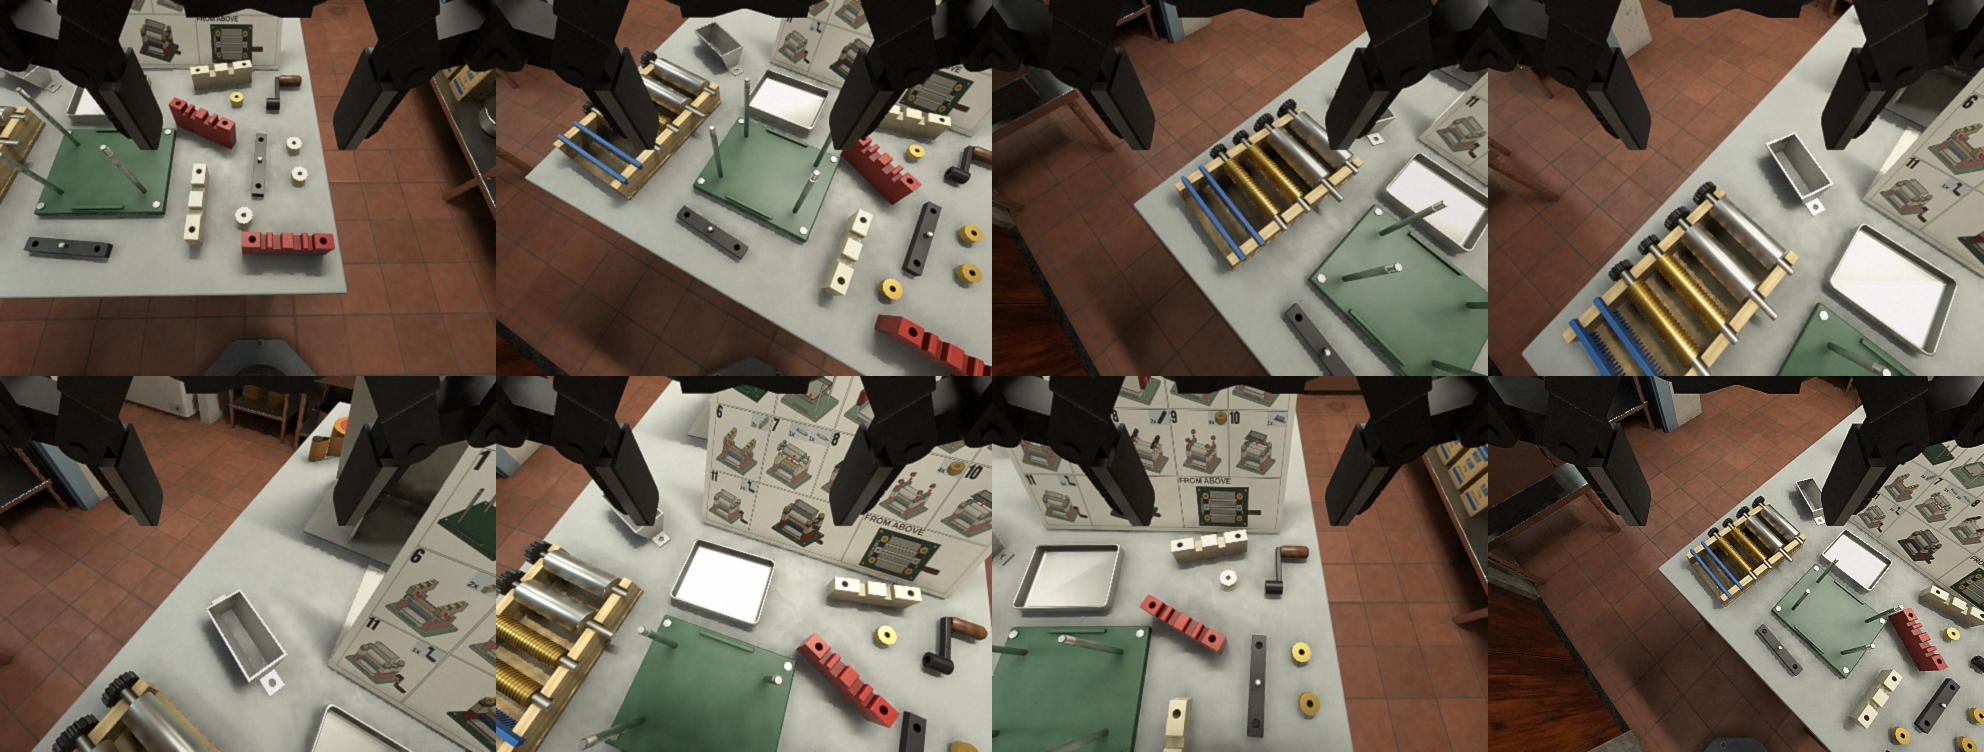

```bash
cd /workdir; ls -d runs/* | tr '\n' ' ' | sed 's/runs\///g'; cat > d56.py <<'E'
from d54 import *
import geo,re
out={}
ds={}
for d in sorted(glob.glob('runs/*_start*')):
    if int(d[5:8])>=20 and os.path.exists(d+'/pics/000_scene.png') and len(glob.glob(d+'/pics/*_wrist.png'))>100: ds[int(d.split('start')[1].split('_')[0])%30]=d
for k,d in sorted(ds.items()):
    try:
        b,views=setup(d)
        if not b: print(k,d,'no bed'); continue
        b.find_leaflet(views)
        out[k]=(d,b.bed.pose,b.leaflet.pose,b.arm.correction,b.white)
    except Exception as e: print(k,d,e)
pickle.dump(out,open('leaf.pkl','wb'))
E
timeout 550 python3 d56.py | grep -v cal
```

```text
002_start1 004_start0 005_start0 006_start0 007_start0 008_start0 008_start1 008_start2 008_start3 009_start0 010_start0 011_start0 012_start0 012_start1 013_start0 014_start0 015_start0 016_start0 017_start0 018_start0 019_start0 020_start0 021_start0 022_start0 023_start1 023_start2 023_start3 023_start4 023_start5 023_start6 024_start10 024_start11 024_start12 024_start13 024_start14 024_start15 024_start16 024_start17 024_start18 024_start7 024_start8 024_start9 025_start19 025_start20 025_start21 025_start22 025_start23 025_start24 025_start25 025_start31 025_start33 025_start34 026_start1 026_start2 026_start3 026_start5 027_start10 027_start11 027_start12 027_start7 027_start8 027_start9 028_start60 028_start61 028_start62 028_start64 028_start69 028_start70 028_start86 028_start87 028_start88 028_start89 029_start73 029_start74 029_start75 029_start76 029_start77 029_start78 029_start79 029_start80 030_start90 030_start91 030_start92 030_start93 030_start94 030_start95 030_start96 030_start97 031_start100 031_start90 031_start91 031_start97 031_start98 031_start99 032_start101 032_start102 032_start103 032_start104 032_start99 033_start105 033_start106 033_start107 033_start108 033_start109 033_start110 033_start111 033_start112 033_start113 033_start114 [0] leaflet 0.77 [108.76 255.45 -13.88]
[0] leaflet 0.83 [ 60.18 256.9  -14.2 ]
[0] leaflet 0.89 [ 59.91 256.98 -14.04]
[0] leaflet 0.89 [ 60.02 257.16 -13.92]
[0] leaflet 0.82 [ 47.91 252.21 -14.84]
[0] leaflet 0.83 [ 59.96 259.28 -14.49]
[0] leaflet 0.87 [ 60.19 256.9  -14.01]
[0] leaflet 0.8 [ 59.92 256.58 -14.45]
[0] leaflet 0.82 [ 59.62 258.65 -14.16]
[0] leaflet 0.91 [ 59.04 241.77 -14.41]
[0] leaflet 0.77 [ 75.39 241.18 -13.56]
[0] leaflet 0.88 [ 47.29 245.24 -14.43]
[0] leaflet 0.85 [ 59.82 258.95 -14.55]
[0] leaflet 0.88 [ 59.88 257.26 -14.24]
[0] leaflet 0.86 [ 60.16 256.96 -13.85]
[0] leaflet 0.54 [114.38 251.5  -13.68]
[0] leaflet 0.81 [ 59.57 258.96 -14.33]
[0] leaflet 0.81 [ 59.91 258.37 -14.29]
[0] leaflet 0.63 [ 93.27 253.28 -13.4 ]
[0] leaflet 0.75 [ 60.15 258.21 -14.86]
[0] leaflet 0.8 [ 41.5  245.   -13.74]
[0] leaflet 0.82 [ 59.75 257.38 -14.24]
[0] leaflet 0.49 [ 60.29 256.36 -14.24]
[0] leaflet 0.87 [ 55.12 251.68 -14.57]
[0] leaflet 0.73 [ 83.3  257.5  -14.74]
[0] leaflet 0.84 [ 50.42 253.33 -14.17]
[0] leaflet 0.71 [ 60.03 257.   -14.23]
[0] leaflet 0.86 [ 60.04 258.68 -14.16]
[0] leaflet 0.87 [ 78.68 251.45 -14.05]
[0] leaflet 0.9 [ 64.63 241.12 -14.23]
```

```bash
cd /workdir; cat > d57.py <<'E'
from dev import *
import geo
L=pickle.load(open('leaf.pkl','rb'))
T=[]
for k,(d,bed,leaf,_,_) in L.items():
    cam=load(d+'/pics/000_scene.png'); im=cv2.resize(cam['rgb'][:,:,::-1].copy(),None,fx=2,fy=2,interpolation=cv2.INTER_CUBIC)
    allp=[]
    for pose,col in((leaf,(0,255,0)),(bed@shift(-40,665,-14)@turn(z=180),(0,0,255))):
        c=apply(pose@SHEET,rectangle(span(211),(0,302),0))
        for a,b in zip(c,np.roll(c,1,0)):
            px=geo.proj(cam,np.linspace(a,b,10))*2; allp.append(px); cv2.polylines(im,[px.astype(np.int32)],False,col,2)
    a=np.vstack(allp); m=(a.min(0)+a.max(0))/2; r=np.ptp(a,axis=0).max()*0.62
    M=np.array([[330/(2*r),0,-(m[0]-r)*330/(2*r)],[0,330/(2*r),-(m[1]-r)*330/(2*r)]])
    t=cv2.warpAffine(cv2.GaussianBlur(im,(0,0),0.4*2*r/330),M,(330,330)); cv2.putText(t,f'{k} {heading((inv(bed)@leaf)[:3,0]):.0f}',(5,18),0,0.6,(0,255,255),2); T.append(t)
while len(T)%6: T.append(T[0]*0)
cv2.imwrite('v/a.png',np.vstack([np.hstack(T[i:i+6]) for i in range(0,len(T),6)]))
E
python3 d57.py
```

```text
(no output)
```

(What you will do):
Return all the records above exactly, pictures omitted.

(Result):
```bash
cd /workdir; ls -d runs/* | tr '\n' ' ' | sed 's/runs\///g'; cat > d56.py <<'E'
from d54 import *
import geo,re
out={}
ds={}
for d in sorted(glob.glob('runs/*_start*')):
    if int(d[5:8])>=20 and os.path.exists(d+'/pics/000_scene.png') and len(glob.glob(d+'/pics/*_wrist.png'))>100: ds[int(d.split('start')[1].split('_')[0])%30]=d
for k,d in sorted(ds.items()):
    try:
        b,views=setup(d)
        if not b: print(k,d,'no bed'); continue
        b.find_leaflet(views)
        out[k]=(d,b.bed.pose,b.leaflet.pose,b.arm.correction,b.white)
    except Exception as e: print(k,d,e)
pickle.dump(out,open('leaf.pkl','wb'))
E
timeout 550 python3 d56.py | grep -v cal
```

```text
002_start1 004_start0 005_start0 006_start0 007_start0 008_start0 008_start1 008_start2 008_start3 009_start0 010_start0 011_start0 012_start0 012_start1 013_start0 014_start0 015_start0 016_start0 017_start0 018_start0 019_start0 020_start0 021_start0 022_start0 023_start1 023_start2 023_start3 023_start4 023_start5 023_start6 024_start10 024_start11 024_start12 024_start13 024_start14 024_start15 024_start16 024_start17 024_start18 024_start7 024_start8 024_start9 025_start19 025_start20 025_start21 025_start22 025_start23 025_start24 025_start25 025_start31 025_start33 025_start34 026_start1 026_start2 026_start3 026_start5 027_start10 027_start11 027_start12 027_start7 027_start8 027_start9 028_start60 028_start61 028_start62 028_start64 028_start69 028_start70 028_start86 028_start87 028_start88 028_start89 029_start73 029_start74 029_start75 029_start76 029_start77 029_start78 029_start79 029_start80 030_start90 030_start91 030_start92 030_start93 030_start94 030_start95 030_start96 030_start97 031_start100 031_start90 031_start91 031_start97 031_start98 031_start99 032_start101 032_start102 032_start103 032_start104 032_start99 033_start105 033_start106 033_start107 033_start108 033_start109 033_start110 033_start111 033_start112 033_start113 033_start114 [0] leaflet 0.77 [108.76 255.45 -13.88]
[0] leaflet 0.83 [ 60.18 256.9  -14.2 ]
[0] leaflet 0.89 [ 59.91 256.98 -14.04]
[0] leaflet 0.89 [ 60.02 257.16 -13.92]
[0] leaflet 0.82 [ 47.91 252.21 -14.84]
[0] leaflet 0.83 [ 59.96 259.28 -14.49]
[0] leaflet 0.87 [ 60.19 256.9  -14.01]
[0] leaflet 0.8 [ 59.92 256.58 -14.45]
[0] leaflet 0.82 [ 59.62 258.65 -14.16]
[0] leaflet 0.91 [ 59.04 241.77 -14.41]
[0] leaflet 0.77 [ 75.39 241.18 -13.56]
[0] leaflet 0.88 [ 47.29 245.24 -14.43]
[0] leaflet 0.85 [ 59.82 258.95 -14.55]
[0] leaflet 0.88 [ 59.88 257.26 -14.24]
[0] leaflet 0.86 [ 60.16 256.96 -13.85]
[0] leaflet 0.54 [114.38 251.5  -13.68]
[0] leaflet 0.81 [ 59.57 258.96 -14.33]
[0] leaflet 0.81 [ 59.91 258.37 -14.29]
[0] leaflet 0.63 [ 93.27 253.28 -13.4 ]
[0] leaflet 0.75 [ 60.15 258.21 -14.86]
[0] leaflet 0.8 [ 41.5  245.   -13.74]
[0] leaflet 0.82 [ 59.75 257.38 -14.24]
[0] leaflet 0.49 [ 60.29 256.36 -14.24]
[0] leaflet 0.87 [ 55.12 251.68 -14.57]
[0] leaflet 0.73 [ 83.3  257.5  -14.74]
[0] leaflet 0.84 [ 50.42 253.33 -14.17]
[0] leaflet 0.71 [ 60.03 257.   -14.23]
[0] leaflet 0.86 [ 60.04 258.68 -14.16]
[0] leaflet 0.87 [ 78.68 251.45 -14.05]
[0] leaflet 0.9 [ 64.63 241.12 -14.23]
```

```bash
cd /workdir; cat > d57.py <<'E'
from dev import *
import geo
L=pickle.load(open('leaf.pkl','rb'))
T=[]
for k,(d,bed,leaf,_,_) in L.items():
    cam=load(d+'/pics/000_scene.png'); im=cv2.resize(cam['rgb'][:,:,::-1].copy(),None,fx=2,fy=2,interpolation=cv2.INTER_CUBIC)
    allp=[]
    for pose,col in((leaf,(0,255,0)),(bed@shift(-40,665,-14)@turn(z=180),(0,0,255))):
        c=apply(pose@SHEET,rectangle(span(211),(0,302),0))
        for a,b in zip(c,np.roll(c,1,0)):
            px=geo.proj(cam,np.linspace(a,b,10))*2; allp.append(px); cv2.polylines(im,[px.astype(np.int32)],False,col,2)
    a=np.vstack(allp); m=(a.min(0)+a.max(0))/2; r=np.ptp(a,axis=0).max()*0.62
    M=np.array([[330/(2*r),0,-(m[0]-r)*330/(2*r)],[0,330/(2*r),-(m[1]-r)*330/(2*r)]])
    t=cv2.warpAffine(cv2.GaussianBlur(im,(0,0),0.4*2*r/330),M,(330,330)); cv2.putText(t,f'{k} {heading((inv(bed)@leaf)[:3,0]):.0f}',(5,18),0,0.6,(0,255,255),2); T.append(t)
while len(T)%6: T.append(T[0]*0)
cv2.imwrite('v/a.png',np.vstack([np.hstack(T[i:i+6]) for i in range(0,len(T),6)]))
E
python3 d57.py
```

```text
(no output)
```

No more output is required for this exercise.